Нагибин Юрий Маркович - По пути в бессмертие стр 22.

Шрифт
Фон

- Это не жир, не сало, не бог пятен, сатана пятен - чернила. - Он сделал эффектную паузу. - Это сперма!

- Не греши, - сказал владелец брюк. - Мне за восемьдесят.

- Значит, это не ваша сперма и вы перекупщик! - заклеймил его пятновыводчик.

Толпа грохнула, а оскорбленный заказчик, ругаясь и брызгая слюной, ринулся прочь.

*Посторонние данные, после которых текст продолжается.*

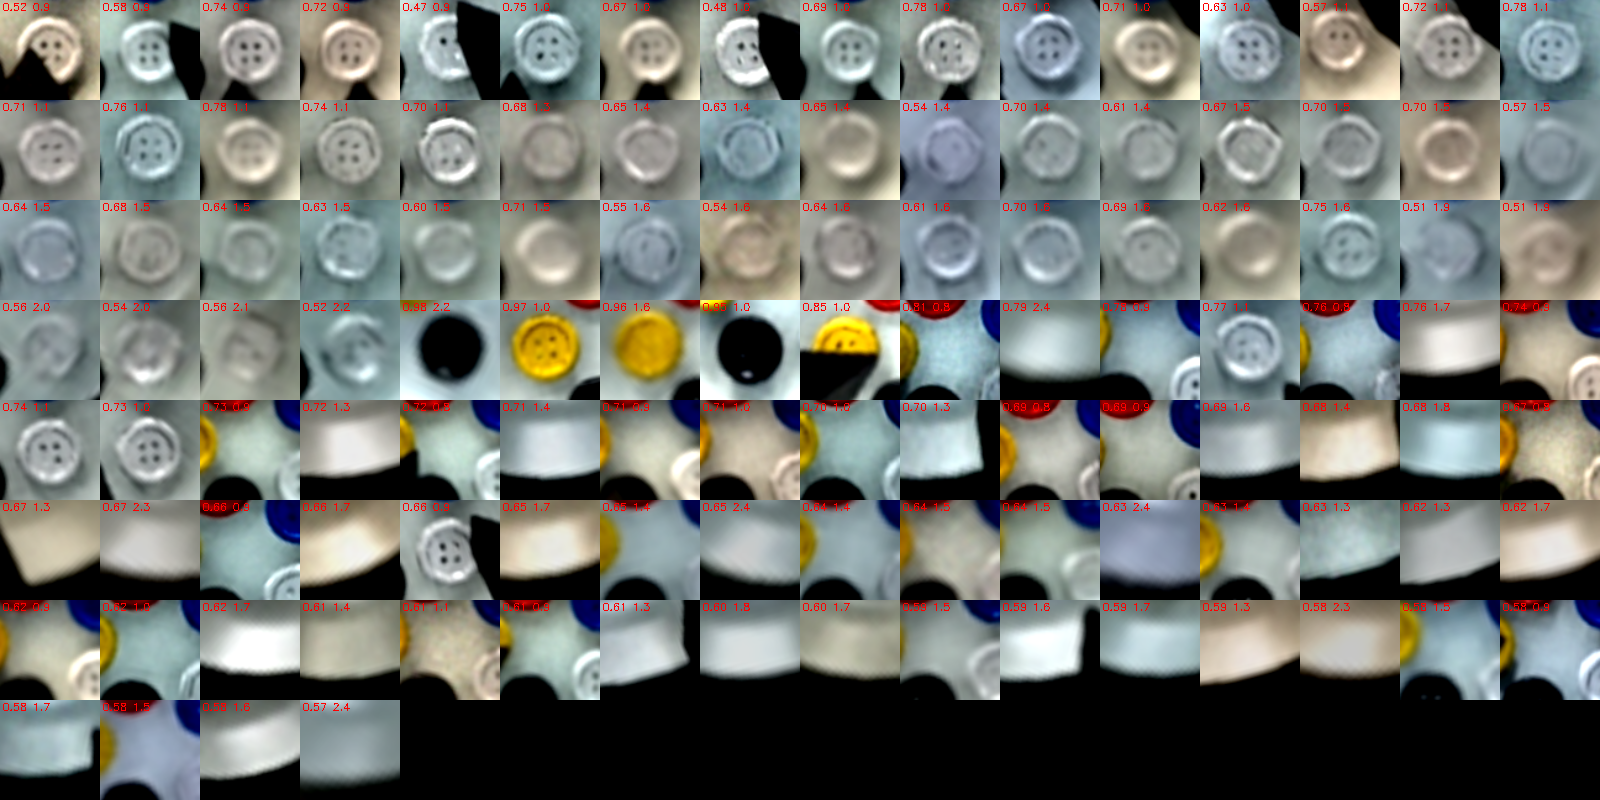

Я тоже пошел дальше, мимо калек-папиросников, мимо сволочных казино, где цыганистые парнюги обирали заезжих лопухов, мимо несчастных испитых женщин, торговавших своим последним замученным достоянием, к тихому углу рынка, где нашла пристанище "модная лавка". На подходе к ней мордастые молодайки крикливо рекламировали новейший товар: грубо-добротные робы, плащи и комбинезоны из американских посылок частной помощи. Предназначались они рабочим, но, как полагается, оказались в руках спекулянтов.

А потом - тишина: чистенькие старушки с букольками и осенней пожухлости дамы торговали кружевами, бисерными кошельками, перламутровыми театральными биноклями, страусовыми перьями, лайковыми перчатками. И эффектно над "бутоньерками осенних роз" высилась стройная фигура мужчины в элегантном пальто с поднятым воротником и красиво заломленной фетровой шляпе. Он стоял между траурной старухой, пытавшейся откупить хоть сколько-то стылой жизни за вытертую до мездры лисью горжетку, и сухощавой дамой со следами былой красоты и несколькими самодельными острогрудыми лифчиками на шее, изящно отставив ногу и округлив левую руку, через которую была переброшена дамская фисташковая комбинация.

- Ха, ха, - сказал Саша, увидев меня.

Этим он как бы уплатил дань очевидной растерянности человека, не ожидавшего увидеть на Тишинском рынке Дориана Грея.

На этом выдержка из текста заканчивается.